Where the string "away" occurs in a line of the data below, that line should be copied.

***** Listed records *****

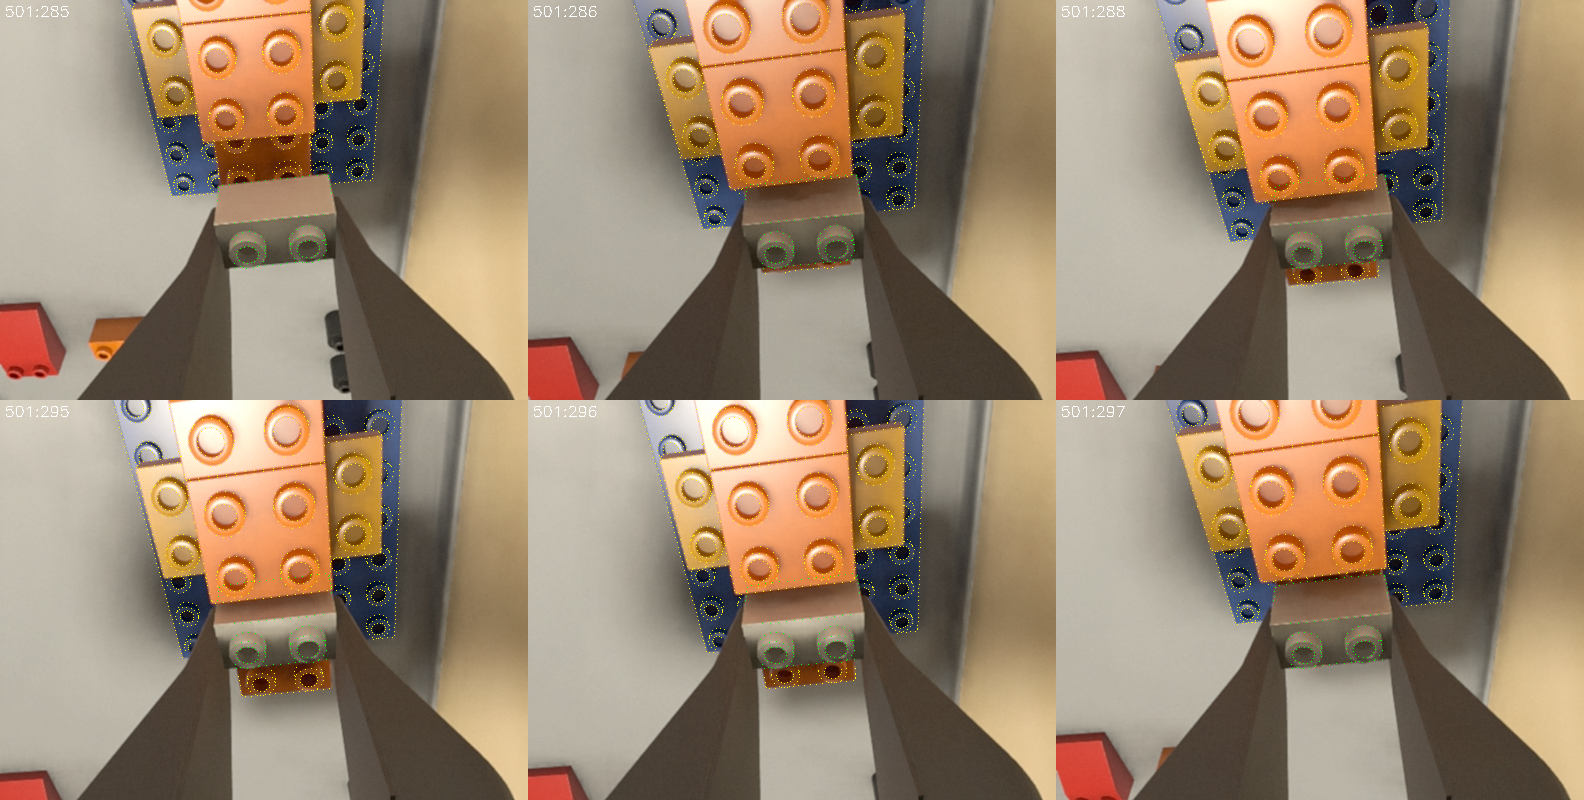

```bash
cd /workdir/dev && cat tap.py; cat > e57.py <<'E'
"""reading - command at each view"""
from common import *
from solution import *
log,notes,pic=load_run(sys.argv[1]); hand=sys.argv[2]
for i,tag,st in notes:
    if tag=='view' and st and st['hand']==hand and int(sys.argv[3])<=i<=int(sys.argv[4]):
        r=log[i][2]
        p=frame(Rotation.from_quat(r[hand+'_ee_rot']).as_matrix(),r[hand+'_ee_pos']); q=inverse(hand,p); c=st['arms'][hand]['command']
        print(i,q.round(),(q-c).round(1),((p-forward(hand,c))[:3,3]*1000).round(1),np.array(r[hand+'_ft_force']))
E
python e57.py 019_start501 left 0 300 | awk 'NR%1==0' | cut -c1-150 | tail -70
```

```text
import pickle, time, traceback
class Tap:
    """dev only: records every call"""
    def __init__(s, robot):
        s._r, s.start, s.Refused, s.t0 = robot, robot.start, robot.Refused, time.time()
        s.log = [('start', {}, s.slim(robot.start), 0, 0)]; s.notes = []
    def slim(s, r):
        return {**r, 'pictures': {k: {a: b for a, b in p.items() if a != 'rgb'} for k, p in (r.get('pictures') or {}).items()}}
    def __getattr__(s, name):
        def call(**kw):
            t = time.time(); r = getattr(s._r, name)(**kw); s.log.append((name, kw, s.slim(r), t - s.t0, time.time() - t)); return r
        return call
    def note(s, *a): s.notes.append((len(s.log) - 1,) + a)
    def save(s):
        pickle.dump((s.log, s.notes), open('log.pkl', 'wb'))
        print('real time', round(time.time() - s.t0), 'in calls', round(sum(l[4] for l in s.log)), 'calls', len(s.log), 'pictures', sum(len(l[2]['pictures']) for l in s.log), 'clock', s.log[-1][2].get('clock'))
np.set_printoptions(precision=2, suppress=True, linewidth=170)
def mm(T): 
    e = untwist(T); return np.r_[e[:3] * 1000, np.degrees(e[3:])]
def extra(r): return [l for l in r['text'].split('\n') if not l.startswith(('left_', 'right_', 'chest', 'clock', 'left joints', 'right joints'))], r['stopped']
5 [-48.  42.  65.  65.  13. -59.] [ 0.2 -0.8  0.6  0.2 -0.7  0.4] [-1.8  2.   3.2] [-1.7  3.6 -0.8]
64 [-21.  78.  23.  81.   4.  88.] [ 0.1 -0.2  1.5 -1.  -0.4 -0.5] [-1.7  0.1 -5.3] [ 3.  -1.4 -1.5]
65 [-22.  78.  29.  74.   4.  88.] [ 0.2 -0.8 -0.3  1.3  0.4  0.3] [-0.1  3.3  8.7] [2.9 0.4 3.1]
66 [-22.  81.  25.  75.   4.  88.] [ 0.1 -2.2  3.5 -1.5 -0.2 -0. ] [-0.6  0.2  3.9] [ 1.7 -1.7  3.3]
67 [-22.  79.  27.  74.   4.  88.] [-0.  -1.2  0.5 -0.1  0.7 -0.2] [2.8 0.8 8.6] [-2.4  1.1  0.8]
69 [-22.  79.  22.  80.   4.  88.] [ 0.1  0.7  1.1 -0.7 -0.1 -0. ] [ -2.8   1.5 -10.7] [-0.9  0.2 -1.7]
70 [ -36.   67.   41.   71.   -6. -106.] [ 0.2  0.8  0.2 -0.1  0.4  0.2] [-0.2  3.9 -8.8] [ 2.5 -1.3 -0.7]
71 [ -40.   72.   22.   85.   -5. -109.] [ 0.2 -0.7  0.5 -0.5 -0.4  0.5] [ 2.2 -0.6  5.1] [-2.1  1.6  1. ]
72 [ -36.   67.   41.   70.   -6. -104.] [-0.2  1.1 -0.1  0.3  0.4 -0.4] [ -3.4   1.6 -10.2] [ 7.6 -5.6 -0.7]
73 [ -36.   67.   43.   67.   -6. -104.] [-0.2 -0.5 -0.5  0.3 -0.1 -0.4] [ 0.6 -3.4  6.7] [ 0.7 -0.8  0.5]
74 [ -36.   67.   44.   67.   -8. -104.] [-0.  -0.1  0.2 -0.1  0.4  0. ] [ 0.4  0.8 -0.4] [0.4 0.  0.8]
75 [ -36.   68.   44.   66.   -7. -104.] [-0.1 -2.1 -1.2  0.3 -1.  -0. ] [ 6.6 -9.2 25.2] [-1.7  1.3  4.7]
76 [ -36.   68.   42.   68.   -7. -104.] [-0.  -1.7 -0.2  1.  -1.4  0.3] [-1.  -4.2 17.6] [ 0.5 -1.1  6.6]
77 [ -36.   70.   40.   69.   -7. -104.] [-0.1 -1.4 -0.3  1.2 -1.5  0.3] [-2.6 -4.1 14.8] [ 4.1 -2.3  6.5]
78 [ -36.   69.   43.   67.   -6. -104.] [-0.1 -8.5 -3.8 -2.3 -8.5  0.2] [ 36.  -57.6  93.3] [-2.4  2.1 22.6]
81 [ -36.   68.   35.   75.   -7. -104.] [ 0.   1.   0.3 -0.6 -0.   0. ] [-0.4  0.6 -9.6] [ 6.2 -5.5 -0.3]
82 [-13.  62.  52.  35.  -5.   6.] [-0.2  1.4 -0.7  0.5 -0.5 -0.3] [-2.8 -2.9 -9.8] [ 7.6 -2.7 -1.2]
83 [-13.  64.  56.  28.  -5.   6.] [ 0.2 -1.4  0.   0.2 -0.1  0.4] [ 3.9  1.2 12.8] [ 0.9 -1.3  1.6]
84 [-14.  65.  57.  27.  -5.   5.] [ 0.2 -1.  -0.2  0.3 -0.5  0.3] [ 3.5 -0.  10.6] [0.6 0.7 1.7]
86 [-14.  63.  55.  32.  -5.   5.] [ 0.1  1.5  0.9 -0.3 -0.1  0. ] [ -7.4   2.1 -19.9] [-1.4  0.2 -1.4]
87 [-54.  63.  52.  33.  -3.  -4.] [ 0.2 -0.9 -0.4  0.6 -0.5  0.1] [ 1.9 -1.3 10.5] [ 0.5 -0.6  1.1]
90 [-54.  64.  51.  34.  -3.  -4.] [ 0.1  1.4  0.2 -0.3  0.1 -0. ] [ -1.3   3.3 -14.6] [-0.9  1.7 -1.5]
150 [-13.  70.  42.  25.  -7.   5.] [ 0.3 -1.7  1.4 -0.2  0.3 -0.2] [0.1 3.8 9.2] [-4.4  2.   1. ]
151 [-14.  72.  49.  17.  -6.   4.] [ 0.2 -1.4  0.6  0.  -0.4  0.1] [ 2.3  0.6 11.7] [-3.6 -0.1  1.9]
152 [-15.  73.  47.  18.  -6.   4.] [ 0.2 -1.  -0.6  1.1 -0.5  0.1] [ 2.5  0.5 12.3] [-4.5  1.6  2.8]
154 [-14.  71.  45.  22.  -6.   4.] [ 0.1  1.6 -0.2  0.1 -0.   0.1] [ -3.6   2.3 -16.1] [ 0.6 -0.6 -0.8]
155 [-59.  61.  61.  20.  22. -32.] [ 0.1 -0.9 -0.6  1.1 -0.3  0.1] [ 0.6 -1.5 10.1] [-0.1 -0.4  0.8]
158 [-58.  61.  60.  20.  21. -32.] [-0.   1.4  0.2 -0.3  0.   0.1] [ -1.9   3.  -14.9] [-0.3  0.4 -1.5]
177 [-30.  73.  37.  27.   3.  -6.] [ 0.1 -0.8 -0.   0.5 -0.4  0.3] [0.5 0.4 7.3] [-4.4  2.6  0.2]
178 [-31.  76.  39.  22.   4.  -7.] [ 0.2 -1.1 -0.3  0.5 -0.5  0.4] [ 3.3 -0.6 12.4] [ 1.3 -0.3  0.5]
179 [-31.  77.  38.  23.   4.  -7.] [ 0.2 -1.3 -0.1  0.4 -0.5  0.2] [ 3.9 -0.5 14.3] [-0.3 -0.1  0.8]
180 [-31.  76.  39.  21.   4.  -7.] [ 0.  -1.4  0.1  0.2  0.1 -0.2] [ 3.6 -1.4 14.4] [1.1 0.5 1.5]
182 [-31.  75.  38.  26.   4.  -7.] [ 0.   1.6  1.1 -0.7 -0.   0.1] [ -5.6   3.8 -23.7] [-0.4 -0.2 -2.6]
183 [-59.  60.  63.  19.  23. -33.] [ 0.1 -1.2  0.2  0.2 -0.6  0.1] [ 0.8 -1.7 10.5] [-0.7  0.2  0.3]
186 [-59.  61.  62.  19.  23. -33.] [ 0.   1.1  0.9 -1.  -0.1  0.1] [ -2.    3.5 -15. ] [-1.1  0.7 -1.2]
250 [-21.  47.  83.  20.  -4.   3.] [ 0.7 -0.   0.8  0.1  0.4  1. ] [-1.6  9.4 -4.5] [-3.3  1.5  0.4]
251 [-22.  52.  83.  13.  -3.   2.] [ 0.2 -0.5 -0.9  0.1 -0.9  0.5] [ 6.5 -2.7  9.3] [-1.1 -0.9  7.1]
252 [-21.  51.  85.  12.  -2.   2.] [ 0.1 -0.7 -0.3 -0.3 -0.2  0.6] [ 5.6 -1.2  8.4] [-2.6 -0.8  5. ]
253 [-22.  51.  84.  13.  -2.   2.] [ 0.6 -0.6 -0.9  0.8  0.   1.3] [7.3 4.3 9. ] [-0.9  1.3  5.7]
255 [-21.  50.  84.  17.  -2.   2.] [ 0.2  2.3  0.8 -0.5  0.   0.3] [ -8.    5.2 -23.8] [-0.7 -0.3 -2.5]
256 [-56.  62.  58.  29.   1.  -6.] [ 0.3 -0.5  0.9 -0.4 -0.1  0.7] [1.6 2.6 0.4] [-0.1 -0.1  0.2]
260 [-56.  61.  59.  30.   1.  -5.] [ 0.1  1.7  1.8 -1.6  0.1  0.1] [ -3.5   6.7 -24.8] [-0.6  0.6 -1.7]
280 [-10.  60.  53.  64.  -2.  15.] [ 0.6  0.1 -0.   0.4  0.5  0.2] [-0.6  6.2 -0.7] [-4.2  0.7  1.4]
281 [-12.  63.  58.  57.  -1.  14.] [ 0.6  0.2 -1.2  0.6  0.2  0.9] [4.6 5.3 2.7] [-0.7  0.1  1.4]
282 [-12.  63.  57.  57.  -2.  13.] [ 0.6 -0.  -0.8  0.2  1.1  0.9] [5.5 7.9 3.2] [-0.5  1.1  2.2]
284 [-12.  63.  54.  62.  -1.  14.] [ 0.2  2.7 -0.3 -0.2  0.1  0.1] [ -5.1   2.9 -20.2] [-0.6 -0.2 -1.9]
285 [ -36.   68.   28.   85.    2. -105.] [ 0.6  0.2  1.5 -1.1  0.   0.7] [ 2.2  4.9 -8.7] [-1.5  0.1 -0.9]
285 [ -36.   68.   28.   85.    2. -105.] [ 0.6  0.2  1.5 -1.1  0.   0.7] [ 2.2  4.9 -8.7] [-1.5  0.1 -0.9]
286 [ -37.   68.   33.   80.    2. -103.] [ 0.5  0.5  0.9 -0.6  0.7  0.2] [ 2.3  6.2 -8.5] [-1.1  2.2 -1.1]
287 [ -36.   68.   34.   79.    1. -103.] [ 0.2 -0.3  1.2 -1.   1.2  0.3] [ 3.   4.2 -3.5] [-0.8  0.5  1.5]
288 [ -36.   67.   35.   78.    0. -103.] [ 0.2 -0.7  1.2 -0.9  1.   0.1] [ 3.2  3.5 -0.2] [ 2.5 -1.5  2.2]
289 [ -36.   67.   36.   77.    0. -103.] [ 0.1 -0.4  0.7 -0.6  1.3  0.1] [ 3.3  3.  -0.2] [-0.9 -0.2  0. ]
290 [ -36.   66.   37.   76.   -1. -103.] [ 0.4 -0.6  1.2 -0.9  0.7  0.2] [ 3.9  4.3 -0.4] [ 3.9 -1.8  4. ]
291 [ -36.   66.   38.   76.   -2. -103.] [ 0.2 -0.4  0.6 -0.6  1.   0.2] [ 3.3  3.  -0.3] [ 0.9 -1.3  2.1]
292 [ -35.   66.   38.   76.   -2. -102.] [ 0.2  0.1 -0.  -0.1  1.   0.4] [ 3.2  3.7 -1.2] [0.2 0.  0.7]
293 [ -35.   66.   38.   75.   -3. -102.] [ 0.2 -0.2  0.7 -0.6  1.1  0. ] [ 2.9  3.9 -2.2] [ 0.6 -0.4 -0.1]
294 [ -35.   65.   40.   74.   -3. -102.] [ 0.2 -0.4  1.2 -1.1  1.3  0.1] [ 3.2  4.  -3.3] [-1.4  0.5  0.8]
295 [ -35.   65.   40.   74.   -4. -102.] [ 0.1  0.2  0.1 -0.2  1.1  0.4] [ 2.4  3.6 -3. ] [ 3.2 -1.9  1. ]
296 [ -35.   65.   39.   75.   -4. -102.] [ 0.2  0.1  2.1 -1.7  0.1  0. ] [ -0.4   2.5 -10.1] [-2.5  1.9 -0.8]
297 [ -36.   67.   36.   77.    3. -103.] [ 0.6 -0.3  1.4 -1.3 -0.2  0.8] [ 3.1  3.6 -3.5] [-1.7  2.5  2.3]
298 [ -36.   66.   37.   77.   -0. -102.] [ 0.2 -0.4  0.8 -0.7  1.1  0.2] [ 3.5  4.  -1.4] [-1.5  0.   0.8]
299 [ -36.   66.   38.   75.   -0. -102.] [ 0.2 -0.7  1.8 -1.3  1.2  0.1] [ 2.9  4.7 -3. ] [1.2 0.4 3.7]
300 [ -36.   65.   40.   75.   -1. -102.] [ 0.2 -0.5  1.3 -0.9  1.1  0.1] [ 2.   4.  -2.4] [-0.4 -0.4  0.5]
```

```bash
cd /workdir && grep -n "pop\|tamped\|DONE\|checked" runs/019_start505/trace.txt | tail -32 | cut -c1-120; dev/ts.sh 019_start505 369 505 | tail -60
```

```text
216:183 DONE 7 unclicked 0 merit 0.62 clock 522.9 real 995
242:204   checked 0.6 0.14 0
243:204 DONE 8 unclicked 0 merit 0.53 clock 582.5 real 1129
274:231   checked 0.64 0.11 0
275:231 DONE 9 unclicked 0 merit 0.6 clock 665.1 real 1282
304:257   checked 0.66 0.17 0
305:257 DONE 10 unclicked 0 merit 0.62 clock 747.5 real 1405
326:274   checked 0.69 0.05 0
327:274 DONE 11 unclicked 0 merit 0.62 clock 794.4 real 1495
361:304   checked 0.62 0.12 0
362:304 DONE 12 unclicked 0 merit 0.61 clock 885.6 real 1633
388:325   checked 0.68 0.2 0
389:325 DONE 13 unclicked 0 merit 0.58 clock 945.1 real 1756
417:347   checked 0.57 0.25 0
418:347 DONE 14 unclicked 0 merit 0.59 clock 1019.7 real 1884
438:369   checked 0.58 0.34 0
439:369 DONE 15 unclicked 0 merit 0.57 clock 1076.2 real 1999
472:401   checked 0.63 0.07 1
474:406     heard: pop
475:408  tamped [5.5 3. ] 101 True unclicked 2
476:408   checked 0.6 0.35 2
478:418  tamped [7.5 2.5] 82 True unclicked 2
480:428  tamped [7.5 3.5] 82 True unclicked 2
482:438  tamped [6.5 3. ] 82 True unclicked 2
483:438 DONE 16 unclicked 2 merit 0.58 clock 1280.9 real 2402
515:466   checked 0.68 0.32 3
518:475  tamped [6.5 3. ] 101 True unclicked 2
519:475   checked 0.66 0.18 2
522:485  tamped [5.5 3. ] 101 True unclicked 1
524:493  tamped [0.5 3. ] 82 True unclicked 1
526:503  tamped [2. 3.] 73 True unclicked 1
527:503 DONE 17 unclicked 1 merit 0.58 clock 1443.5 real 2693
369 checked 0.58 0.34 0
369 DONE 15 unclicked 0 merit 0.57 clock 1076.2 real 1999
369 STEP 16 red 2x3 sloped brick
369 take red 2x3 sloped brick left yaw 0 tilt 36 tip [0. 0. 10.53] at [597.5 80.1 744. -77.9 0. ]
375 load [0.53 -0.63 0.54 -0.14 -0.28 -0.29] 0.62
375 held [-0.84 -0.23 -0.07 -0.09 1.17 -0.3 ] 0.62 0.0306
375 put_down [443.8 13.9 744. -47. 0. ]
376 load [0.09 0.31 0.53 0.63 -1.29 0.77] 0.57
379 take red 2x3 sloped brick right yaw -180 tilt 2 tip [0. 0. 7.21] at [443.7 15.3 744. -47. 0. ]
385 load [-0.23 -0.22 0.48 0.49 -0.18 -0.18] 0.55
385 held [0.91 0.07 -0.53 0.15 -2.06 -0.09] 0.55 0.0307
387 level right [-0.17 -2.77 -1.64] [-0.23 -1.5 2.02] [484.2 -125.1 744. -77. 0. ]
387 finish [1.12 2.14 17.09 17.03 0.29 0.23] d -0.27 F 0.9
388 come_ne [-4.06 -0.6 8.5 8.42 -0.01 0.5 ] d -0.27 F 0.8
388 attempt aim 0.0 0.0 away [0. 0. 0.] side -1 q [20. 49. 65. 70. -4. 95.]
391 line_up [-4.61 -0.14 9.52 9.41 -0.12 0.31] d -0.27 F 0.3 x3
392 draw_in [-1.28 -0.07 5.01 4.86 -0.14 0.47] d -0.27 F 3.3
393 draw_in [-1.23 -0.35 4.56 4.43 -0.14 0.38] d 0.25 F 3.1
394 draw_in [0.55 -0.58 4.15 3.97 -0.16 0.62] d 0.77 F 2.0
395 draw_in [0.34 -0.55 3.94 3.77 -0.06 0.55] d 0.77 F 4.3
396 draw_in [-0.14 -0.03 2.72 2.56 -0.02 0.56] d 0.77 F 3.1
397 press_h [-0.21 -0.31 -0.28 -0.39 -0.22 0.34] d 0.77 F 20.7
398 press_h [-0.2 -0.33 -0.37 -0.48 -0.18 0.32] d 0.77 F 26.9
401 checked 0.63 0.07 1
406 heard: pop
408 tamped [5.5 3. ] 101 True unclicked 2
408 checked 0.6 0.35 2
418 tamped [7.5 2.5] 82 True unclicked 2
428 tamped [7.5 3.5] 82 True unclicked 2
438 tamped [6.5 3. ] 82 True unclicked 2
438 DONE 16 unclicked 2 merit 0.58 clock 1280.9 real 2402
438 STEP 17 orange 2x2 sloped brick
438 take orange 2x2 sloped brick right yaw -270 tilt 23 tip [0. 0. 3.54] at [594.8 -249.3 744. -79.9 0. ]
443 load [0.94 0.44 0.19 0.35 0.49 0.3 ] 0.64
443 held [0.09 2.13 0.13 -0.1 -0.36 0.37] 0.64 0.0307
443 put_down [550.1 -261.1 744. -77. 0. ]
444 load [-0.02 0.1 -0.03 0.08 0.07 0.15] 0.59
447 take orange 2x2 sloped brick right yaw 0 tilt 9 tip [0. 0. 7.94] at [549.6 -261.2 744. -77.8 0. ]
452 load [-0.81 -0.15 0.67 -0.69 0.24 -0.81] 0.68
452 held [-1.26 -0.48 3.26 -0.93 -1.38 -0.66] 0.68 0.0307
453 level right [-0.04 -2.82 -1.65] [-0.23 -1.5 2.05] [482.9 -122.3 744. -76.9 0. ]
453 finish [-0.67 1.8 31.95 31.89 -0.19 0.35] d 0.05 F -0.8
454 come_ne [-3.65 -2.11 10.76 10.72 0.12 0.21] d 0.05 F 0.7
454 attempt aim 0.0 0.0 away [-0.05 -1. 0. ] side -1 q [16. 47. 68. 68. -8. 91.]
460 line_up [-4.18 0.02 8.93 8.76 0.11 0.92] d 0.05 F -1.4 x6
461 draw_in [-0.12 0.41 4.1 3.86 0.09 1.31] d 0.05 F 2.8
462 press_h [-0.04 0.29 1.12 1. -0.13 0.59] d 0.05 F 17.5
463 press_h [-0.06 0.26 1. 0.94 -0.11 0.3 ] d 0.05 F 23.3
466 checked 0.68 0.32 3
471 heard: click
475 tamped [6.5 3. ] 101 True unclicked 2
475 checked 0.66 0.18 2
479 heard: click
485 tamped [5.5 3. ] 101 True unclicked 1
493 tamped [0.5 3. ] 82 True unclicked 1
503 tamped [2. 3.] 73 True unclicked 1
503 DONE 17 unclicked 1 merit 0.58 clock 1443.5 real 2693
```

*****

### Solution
388 attempt aim 0.0 0.0 away [0. 0. 0.] side -1 q [20. 49. 65. 70. -4. 95.]
454 attempt aim 0.0 0.0 away [-0.05 -1. 0. ] side -1 q [16. 47. 68. 68. -8. 91.]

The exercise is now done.